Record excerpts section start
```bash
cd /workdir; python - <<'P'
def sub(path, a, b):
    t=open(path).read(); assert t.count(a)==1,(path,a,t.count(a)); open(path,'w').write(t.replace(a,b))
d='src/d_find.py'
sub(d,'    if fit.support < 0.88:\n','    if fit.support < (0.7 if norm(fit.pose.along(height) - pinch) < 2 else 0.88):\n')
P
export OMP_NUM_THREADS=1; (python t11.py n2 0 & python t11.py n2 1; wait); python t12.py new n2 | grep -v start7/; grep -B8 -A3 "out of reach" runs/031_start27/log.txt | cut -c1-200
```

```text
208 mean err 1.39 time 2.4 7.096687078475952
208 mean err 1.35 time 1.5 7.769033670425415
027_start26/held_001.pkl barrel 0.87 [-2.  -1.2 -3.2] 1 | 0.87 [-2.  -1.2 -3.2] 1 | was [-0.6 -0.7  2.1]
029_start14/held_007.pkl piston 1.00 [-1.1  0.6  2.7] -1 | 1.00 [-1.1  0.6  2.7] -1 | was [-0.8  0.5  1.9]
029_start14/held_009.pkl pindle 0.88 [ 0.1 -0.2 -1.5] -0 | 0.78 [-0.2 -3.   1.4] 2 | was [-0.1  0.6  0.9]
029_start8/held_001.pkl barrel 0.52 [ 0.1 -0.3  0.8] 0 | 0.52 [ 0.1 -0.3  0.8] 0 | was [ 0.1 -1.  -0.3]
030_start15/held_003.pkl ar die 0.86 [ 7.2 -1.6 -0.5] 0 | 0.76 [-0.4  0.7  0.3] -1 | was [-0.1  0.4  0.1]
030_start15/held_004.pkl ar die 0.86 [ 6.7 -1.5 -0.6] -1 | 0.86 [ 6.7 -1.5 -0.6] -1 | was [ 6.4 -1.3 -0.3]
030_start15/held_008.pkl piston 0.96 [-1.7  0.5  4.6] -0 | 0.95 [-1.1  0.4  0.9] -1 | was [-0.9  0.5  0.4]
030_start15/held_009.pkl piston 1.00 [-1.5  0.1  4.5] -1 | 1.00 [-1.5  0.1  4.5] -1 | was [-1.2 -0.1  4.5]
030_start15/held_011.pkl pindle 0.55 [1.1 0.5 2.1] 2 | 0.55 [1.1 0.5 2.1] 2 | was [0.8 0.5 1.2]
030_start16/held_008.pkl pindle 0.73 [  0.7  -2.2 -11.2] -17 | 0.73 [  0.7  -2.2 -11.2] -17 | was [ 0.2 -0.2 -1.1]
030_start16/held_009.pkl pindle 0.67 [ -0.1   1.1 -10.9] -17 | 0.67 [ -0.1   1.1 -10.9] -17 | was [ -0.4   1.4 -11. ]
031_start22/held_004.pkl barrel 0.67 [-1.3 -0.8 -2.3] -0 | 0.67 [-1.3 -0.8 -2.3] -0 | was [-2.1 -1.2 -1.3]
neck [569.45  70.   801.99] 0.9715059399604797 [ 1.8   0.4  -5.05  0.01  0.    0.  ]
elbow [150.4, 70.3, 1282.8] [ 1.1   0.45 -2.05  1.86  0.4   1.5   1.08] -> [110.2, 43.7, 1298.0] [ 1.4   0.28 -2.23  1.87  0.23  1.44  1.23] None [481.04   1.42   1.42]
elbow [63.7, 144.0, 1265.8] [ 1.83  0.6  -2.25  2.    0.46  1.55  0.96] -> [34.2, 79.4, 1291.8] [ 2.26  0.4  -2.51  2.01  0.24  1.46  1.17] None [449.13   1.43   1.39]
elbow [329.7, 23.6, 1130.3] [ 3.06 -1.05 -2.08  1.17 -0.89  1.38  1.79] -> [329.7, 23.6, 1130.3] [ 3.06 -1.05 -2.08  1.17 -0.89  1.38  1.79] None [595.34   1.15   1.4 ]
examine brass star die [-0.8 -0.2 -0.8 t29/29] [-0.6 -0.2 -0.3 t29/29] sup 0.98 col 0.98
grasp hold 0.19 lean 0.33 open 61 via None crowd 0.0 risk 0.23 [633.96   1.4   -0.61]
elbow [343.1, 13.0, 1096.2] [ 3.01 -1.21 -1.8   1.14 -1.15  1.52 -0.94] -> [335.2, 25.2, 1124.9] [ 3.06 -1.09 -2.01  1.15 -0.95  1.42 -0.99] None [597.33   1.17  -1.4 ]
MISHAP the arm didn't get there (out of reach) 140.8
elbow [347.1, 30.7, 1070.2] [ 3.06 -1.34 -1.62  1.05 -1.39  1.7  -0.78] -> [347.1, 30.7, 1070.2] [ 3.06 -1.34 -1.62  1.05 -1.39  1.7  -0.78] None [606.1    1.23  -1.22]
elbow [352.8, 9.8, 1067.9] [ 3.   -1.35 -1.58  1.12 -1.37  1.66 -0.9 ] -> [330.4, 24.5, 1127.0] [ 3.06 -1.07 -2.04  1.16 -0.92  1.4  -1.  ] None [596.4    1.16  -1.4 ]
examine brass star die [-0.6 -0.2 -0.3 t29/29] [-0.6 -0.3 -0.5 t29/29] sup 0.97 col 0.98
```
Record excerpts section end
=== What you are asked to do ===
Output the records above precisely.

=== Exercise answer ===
```bash
cd /workdir; python - <<'P'
def sub(path, a, b):
    t=open(path).read(); assert t.count(a)==1,(path,a,t.count(a)); open(path,'w').write(t.replace(a,b))
d='src/d_find.py'
sub(d,'    if fit.support < 0.88:\n','    if fit.support < (0.7 if norm(fit.pose.along(height) - pinch) < 2 else 0.88):\n')
P
export OMP_NUM_THREADS=1; (python t11.py n2 0 & python t11.py n2 1; wait); python t12.py new n2 | grep -v start7/; grep -B8 -A3 "out of reach" runs/031_start27/log.txt | cut -c1-200
```

```text
208 mean err 1.39 time 2.4 7.096687078475952
208 mean err 1.35 time 1.5 7.769033670425415
027_start26/held_001.pkl barrel 0.87 [-2.  -1.2 -3.2] 1 | 0.87 [-2.  -1.2 -3.2] 1 | was [-0.6 -0.7  2.1]
029_start14/held_007.pkl piston 1.00 [-1.1  0.6  2.7] -1 | 1.00 [-1.1  0.6  2.7] -1 | was [-0.8  0.5  1.9]
029_start14/held_009.pkl pindle 0.88 [ 0.1 -0.2 -1.5] -0 | 0.78 [-0.2 -3.   1.4] 2 | was [-0.1  0.6  0.9]
029_start8/held_001.pkl barrel 0.52 [ 0.1 -0.3  0.8] 0 | 0.52 [ 0.1 -0.3  0.8] 0 | was [ 0.1 -1.  -0.3]
030_start15/held_003.pkl ar die 0.86 [ 7.2 -1.6 -0.5] 0 | 0.76 [-0.4  0.7  0.3] -1 | was [-0.1  0.4  0.1]
030_start15/held_004.pkl ar die 0.86 [ 6.7 -1.5 -0.6] -1 | 0.86 [ 6.7 -1.5 -0.6] -1 | was [ 6.4 -1.3 -0.3]
030_start15/held_008.pkl piston 0.96 [-1.7  0.5  4.6] -0 | 0.95 [-1.1  0.4  0.9] -1 | was [-0.9  0.5  0.4]
030_start15/held_009.pkl piston 1.00 [-1.5  0.1  4.5] -1 | 1.00 [-1.5  0.1  4.5] -1 | was [-1.2 -0.1  4.5]
030_start15/held_011.pkl pindle 0.55 [1.1 0.5 2.1] 2 | 0.55 [1.1 0.5 2.1] 2 | was [0.8 0.5 1.2]
030_start16/held_008.pkl pindle 0.73 [  0.7  -2.2 -11.2] -17 | 0.73 [  0.7  -2.2 -11.2] -17 | was [ 0.2 -0.2 -1.1]
030_start16/held_009.pkl pindle 0.67 [ -0.1   1.1 -10.9] -17 | 0.67 [ -0.1   1.1 -10.9] -17 | was [ -0.4   1.4 -11. ]
031_start22/held_004.pkl barrel 0.67 [-1.3 -0.8 -2.3] -0 | 0.67 [-1.3 -0.8 -2.3] -0 | was [-2.1 -1.2 -1.3]
neck [569.45  70.   801.99] 0.9715059399604797 [ 1.8   0.4  -5.05  0.01  0.    0.  ]
elbow [150.4, 70.3, 1282.8] [ 1.1   0.45 -2.05  1.86  0.4   1.5   1.08] -> [110.2, 43.7, 1298.0] [ 1.4   0.28 -2.23  1.87  0.23  1.44  1.23] None [481.04   1.42   1.42]
elbow [63.7, 144.0, 1265.8] [ 1.83  0.6  -2.25  2.    0.46  1.55  0.96] -> [34.2, 79.4, 1291.8] [ 2.26  0.4  -2.51  2.01  0.24  1.46  1.17] None [449.13   1.43   1.39]
elbow [329.7, 23.6, 1130.3] [ 3.06 -1.05 -2.08  1.17 -0.89  1.38  1.79] -> [329.7, 23.6, 1130.3] [ 3.06 -1.05 -2.08  1.17 -0.89  1.38  1.79] None [595.34   1.15   1.4 ]
examine brass star die [-0.8 -0.2 -0.8 t29/29] [-0.6 -0.2 -0.3 t29/29] sup 0.98 col 0.98
grasp hold 0.19 lean 0.33 open 61 via None crowd 0.0 risk 0.23 [633.96   1.4   -0.61]
elbow [343.1, 13.0, 1096.2] [ 3.01 -1.21 -1.8   1.14 -1.15  1.52 -0.94] -> [335.2, 25.2, 1124.9] [ 3.06 -1.09 -2.01  1.15 -0.95  1.42 -0.99] None [597.33   1.17  -1.4 ]
MISHAP the arm didn't get there (out of reach) 140.8
elbow [347.1, 30.7, 1070.2] [ 3.06 -1.34 -1.62  1.05 -1.39  1.7  -0.78] -> [347.1, 30.7, 1070.2] [ 3.06 -1.34 -1.62  1.05 -1.39  1.7  -0.78] None [606.1    1.23  -1.22]
elbow [352.8, 9.8, 1067.9] [ 3.   -1.35 -1.58  1.12 -1.37  1.66 -0.9 ] -> [330.4, 24.5, 1127.0] [ 3.06 -1.07 -2.04  1.16 -0.92  1.4  -1.  ] None [596.4    1.16  -1.4 ]
examine brass star die [-0.6 -0.2 -0.3 t29/29] [-0.6 -0.3 -0.5 t29/29] sup 0.97 col 0.98
```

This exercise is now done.